Nitrogen (N) is very important to plant growth and development by providing the building blocks for plant cell structure, carbohydrate production and protein synthesis. The N cycle is complex and very leaky as N compound transformations are influenced by microbial activity, cropland management and the environment.
Increasing N efficiency means getting more of the N into the plant in the form used by the plants when requirements are the highest. The chemical forms of N determine potential losses from the soil.
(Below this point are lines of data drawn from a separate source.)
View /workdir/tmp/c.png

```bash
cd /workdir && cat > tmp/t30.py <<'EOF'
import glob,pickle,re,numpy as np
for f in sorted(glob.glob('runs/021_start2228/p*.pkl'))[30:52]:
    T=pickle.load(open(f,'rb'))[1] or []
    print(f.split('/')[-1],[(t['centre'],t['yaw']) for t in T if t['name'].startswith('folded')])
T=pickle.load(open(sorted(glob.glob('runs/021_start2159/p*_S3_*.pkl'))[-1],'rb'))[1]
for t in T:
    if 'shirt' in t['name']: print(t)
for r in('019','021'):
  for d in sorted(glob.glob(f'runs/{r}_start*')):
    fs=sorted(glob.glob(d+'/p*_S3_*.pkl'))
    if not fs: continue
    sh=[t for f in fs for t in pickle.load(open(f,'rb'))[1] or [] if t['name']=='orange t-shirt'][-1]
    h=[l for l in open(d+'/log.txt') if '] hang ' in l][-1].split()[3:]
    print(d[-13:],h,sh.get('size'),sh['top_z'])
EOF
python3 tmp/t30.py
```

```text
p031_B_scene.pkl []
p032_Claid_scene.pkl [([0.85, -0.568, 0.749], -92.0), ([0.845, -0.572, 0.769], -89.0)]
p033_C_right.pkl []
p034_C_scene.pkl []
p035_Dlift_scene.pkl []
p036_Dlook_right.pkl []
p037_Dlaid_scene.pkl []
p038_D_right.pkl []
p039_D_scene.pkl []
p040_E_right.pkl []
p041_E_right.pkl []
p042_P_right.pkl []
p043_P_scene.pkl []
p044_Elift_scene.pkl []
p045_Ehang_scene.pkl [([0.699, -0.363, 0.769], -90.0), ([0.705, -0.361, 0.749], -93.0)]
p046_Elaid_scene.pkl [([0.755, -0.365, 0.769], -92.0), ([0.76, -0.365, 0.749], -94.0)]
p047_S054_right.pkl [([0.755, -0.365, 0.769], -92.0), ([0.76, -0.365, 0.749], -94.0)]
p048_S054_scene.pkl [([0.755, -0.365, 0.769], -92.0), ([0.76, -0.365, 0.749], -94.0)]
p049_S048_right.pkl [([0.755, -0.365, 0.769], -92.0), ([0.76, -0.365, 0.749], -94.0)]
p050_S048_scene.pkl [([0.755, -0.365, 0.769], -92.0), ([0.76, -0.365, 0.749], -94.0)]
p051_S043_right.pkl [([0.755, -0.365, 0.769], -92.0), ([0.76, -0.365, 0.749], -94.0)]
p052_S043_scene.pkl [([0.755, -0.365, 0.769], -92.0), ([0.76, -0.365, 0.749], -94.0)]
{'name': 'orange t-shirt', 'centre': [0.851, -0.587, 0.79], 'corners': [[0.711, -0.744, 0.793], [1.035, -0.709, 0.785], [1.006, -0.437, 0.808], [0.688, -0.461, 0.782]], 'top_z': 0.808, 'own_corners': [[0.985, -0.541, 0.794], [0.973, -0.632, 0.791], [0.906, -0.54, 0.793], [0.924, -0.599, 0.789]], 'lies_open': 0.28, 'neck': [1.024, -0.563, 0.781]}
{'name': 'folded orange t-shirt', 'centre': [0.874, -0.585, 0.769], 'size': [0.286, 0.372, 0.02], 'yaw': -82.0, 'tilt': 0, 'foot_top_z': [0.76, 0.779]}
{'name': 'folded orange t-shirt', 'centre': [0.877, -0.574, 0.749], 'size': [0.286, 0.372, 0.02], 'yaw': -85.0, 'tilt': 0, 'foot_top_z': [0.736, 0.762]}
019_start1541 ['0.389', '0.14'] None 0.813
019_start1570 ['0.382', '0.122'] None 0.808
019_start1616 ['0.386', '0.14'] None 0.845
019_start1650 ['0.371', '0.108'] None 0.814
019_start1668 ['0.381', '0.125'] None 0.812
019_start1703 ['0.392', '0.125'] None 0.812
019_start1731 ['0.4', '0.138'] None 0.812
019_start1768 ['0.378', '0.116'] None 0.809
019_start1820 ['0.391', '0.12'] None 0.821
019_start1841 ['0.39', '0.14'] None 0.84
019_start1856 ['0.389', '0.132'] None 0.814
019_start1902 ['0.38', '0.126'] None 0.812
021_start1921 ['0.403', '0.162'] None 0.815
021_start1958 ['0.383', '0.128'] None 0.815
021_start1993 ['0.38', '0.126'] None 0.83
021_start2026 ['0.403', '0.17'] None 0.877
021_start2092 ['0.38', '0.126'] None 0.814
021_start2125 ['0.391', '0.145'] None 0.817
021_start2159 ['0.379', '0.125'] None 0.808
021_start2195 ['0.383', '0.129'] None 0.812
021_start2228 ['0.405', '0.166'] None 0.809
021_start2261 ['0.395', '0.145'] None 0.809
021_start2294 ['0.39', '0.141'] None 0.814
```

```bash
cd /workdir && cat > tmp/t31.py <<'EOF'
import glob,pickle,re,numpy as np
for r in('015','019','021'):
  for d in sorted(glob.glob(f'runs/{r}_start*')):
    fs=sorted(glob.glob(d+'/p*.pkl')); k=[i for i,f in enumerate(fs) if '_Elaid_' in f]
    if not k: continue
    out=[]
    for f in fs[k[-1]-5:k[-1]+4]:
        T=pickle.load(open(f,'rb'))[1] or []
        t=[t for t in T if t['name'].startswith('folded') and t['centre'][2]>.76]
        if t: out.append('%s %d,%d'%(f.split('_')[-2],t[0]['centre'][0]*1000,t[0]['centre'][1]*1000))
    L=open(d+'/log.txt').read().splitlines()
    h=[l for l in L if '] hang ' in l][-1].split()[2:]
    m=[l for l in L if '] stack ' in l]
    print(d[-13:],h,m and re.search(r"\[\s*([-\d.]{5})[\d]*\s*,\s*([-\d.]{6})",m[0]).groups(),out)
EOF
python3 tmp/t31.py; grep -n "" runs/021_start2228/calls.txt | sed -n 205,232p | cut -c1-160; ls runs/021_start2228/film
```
Nitrate-N (NO3) has a negative charge and cannot be held by the soil cation-exchange capacity (CEC) and, therefore, is vulnerable to leaching with downward moving water.
Ammonia-N (NH3) is a gas and can, therefore, be lost to the atmosphere by volatilization. Only ammonium-N (NH4) is positively charged and can be held by the soil CEC; however, nitrification through microbial activity prevents N from being in this form for extended periods. There are several N fertilizer additives to keep N in chemical forms that are not vulnerable to loss and which can result in greater N use efficiency.
Compounds that limit N losses from volatilization are applied to urea-based N fertilizers that inhibit the active sites on the urease enzyme, which then slows conversions of urea to NH3 gas. Urease enzyme inhibition would be recommended when urea fertilizers are to remain on the soil surface waiting for precipitation to dissolve and move them into the soil.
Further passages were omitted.